Write $\beta = \lambda_n$, the top row of your GT patterns. It's a theorem of [Baryshnikov] that if we choose a uniformly random point in the polytope GT${}_\lambda$, it's equivalent to choosing a Haar-random Hermitian matrix with spectrum $\beta$ and then taking its "principal minors". (I've also seen this fact credited to Weyl, and others.) More precisely, let $B = \mathrm{diag}(\beta)$, and form a matrix $X = U B U^\dagger$, where $U$ is a random unitary. Then let $\lambda_{11}$ be the top-left entry of $X$, let $\lambda_{21}, \lambda_{22}$ be the eigenvalues of the top-left $2 \times 2$ submatrix of $X$, ..., and let $\lambda_{n1}, \dots, \lambda_{nn}$ be the eigenvalues of the top-left $n \times n $ submatrix of $X$ (namely, $\beta$). Then $\lambda$ is uniformly random in the polytope GT${}_\lambda$.
This probability distribution on $\lambda$ is basically your integral, but we have to divide by the volume of the polytope, which is $V(\lambda)/[(n-1)! (n-2)! \cdots 2! 1!]$. I guess this is standard? If not, it's also in Baryshnikov.
Having done so, your identity is the Harish-Chandra--Itzykson-Zuber identity applied to the matrices $A = \mathrm{diag}(\alpha)$ and $B$. This follows by inferring the diagonal entries of $X$ from the Gelfand-Tsetlin pattern $\lambda$, which you can do because the Gelfand-Tsetlin pattern gives you the traces of all the top-left submatrices.

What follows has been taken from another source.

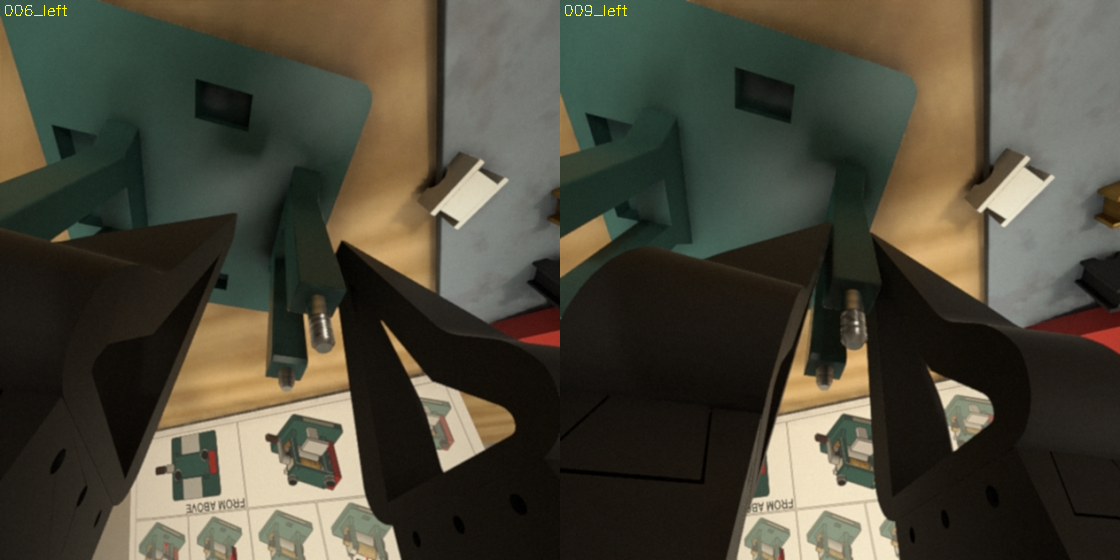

(By the way, I think the [Faraut] paper referenced below has a good exposition of some related things.)
Baryshnikov, Yu., GUEs and queues, Probab. Theory Relat. Fields 119, No.2, 256-274 (2001). ZBL0980.60042.
Faraut, Jacques, Rayleigh theorem, projection of orbital measures and spline functions, Adv. Pure Appl. Math. 6, No. 4, 261-283 (2015). ZBL1326.15058.